Mas, o que gostaria de debater com você é a SEGURANÇA da urna eletrônica. Peço que responda a esta pergunta antes de continuar a leitura do artigo. VOCÊ CONFIA NA URNA ELETRÔNICA?

Pergunto isso, pois acredito que nós precisamos ter a CERTEZA de que nossos votos são contabilizados com exatidão e sem qualquer falha no processo. Eu digo isso porque, apesar de DILMA ROUSSEFF NÃO ME REPRESENTAR, eu tive que engolir sua eleição, pois foi resultado de um processo democrático. Ela representa a maioria da população. Mas, se hipoteticamente, você descobrisse que isto não é verdade e que a eleição foi adulterada? Pois é. Este foi o sentimento dos moradores de alguns municípios brasileiros, que tiveram seus resultados sob suspeita de fraude. Mas, como assim? Eles não usaram a urna eletrônica biométrica? Sim, eles usaram. E como isto aconteceu? Vou citar dois municípios no Maranhão: Raposa e Paço do Lumiar, nas eleições de 2010.

Nas urnas biométricas, o eleitor usa sua digital como “documento” de identificação para votar, o que torna nula a possibilidade de uma pessoa votar por outra, certo? Pois é. Ainda assim, mesmo com essa facilidade, a maioria das cidades do interior do Brasil tem o índice de abstenção ainda alto. Contudo, em Paço do Lumiar e Raposa, houve uma inversão na tendência da curva de abstenção. O Maranhão teve a mais alta abstenção do país, com 23,9% de ausência às urnas. Entretanto,  Paço do Lumiar e Raposa tiveram, respectivamente, apenas 6,56% e 7,48% de abstenção, o que é incoerente com o percentual médio do Estado e de outras cidades, nas quais a eleição se deu pelo sistema biométrico.

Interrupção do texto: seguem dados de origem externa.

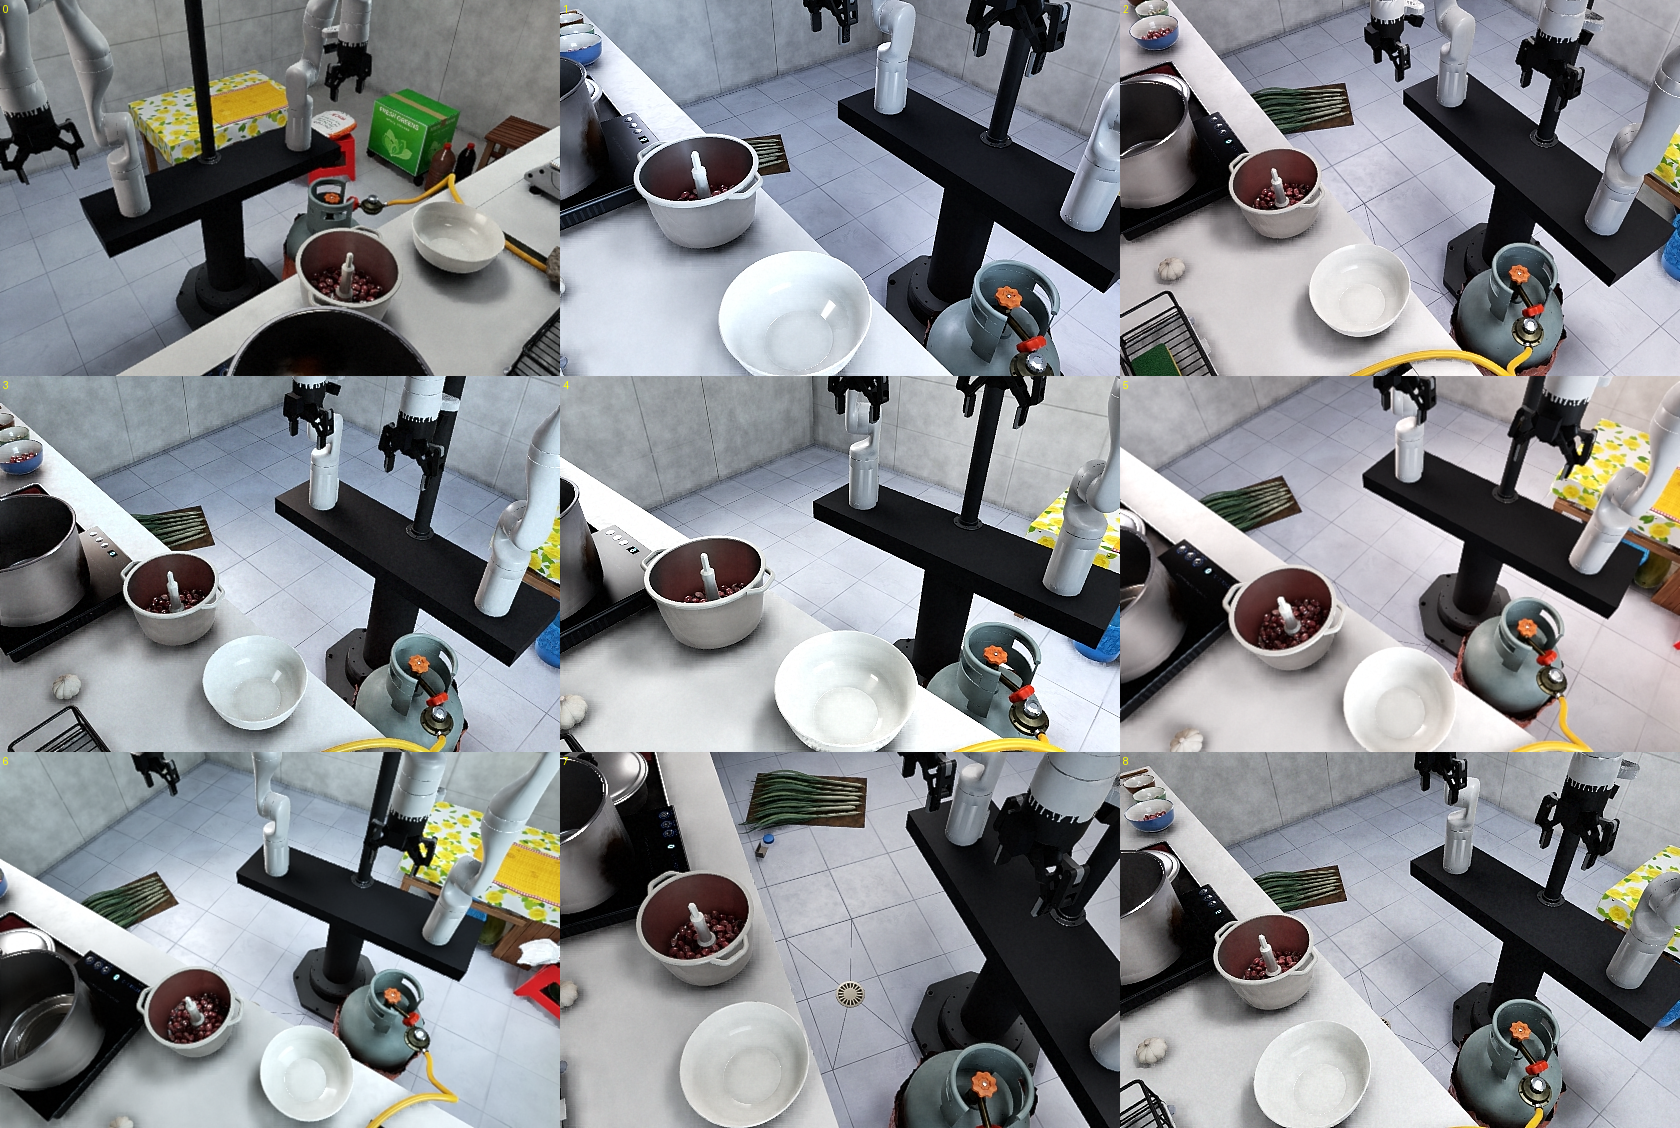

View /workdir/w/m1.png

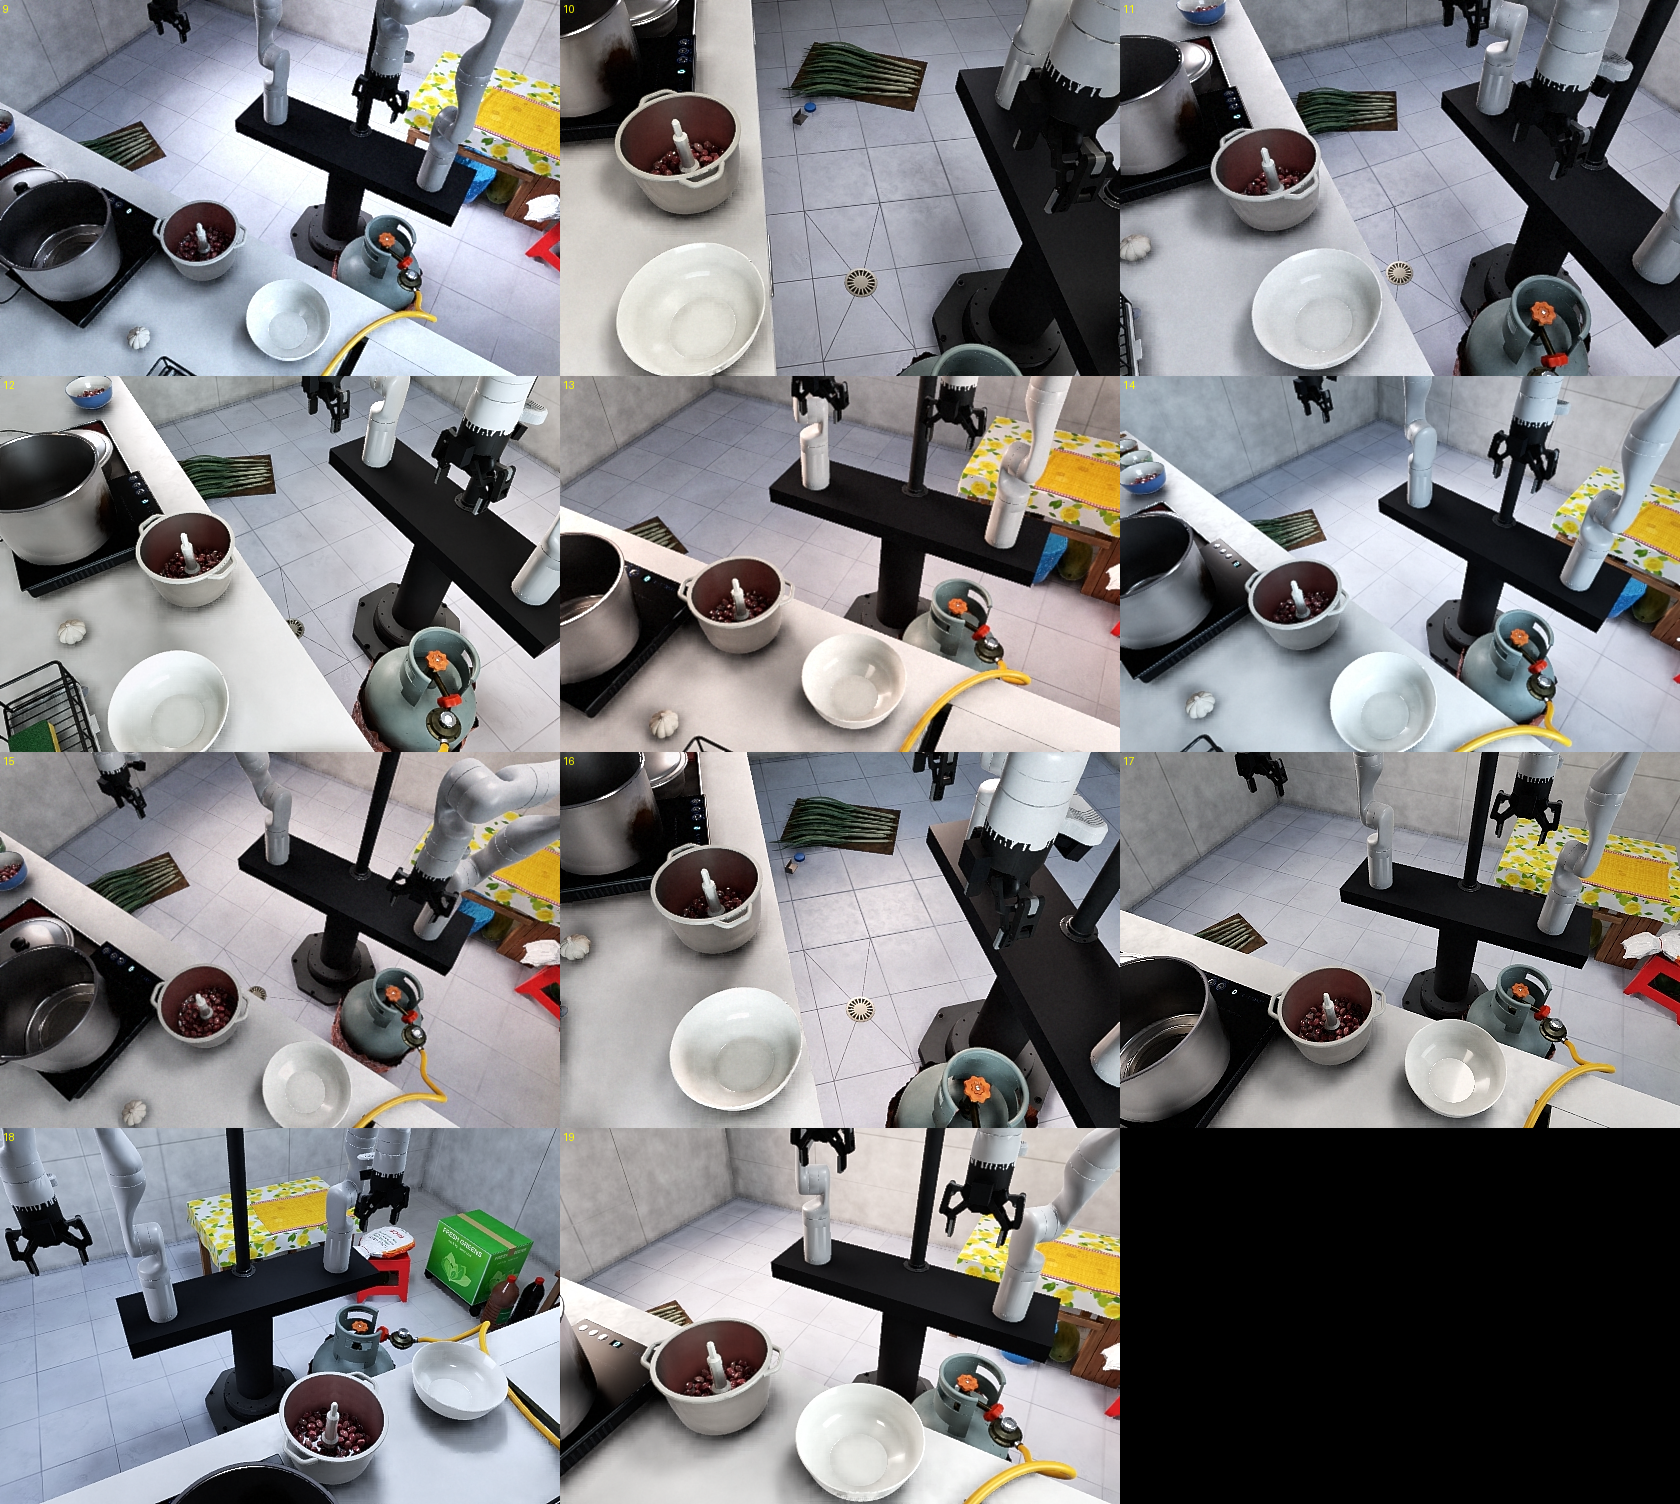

Em Capanema (PA) e Piripiri (PI), os percentuais foram de 10,78% e 12,04% de abstenção, respectivamente. Nos dois municípios, houve 2.991 liberações do sistema biométrico pelos mesários. Ou seja, as máquinas não conseguiram fazer a leitura das digitais desses eleitores. Quando isso ocorre, o mesário faz uso de uma senha específica para permitir a votação por meio do sistema não-biométrico. E qual é o problema? O Tribunal Superior Eleitoral (TSE) aponta que a média de tal ocorrência é abaixo de 1%, enquanto que, em Paço do Lumiar e em Raposa, a média foi de 6,3%. No  levantamento de um número restrito de municípios maranhenses, há, por exemplo, a constatação de que 18.719 votos foram registrados após as 17h20 e que o tempo entre os votos foi abaixo de 1 minuto. Nessas áreas, a candidata Roseana Sarney obteve percentual acima de 55%. Coincidência? E passam de 100 os municípios com suspeita de fraude nas urnas eletrônicas durante as Eleições Municipais de 2012.

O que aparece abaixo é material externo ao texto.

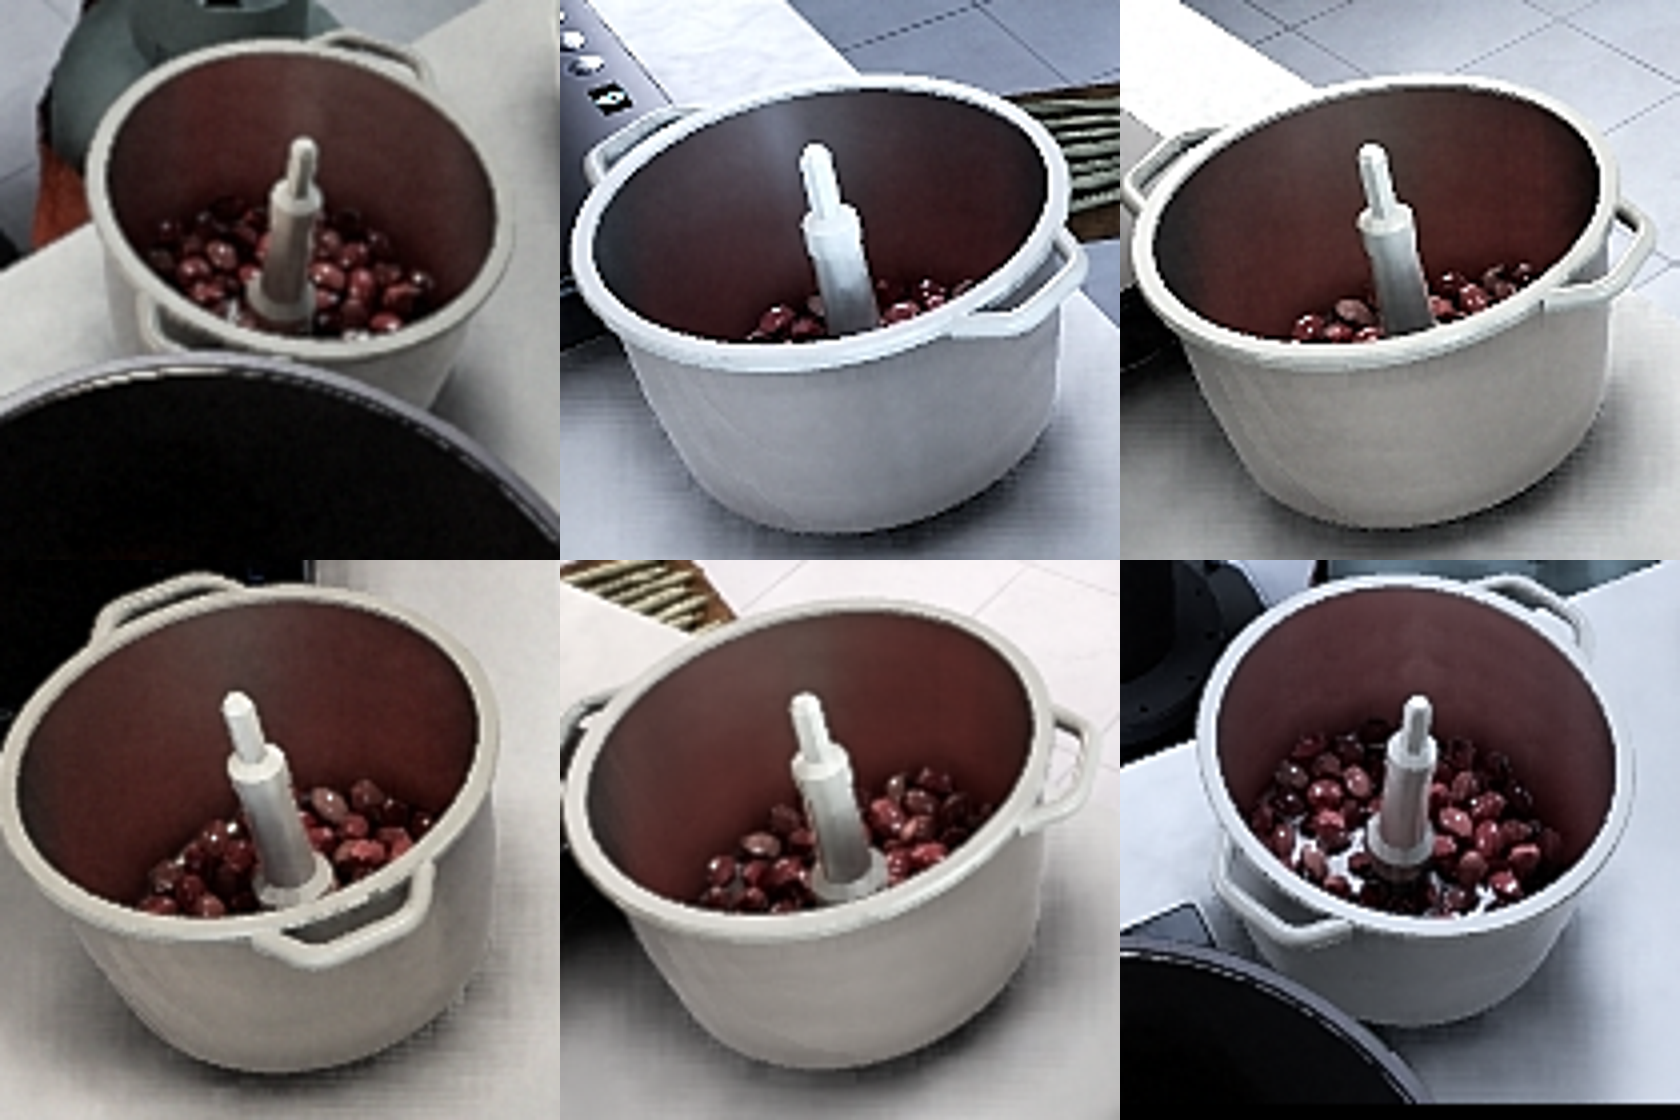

Agora, gostaria que pegasse uma pipoca ou outro petisco e me cedesse alguns minutos do seu tempo para assistir com atenção o vídeo que preparei. Este vídeo serve para ajudá-lo a entender o que esta acontecendo com a sistema eleitoral brasileiro e, após assisti-lo, garanto que se tornará um “expert” no assunto. Assista com atenção e pause caso o texto esteja rápido demais.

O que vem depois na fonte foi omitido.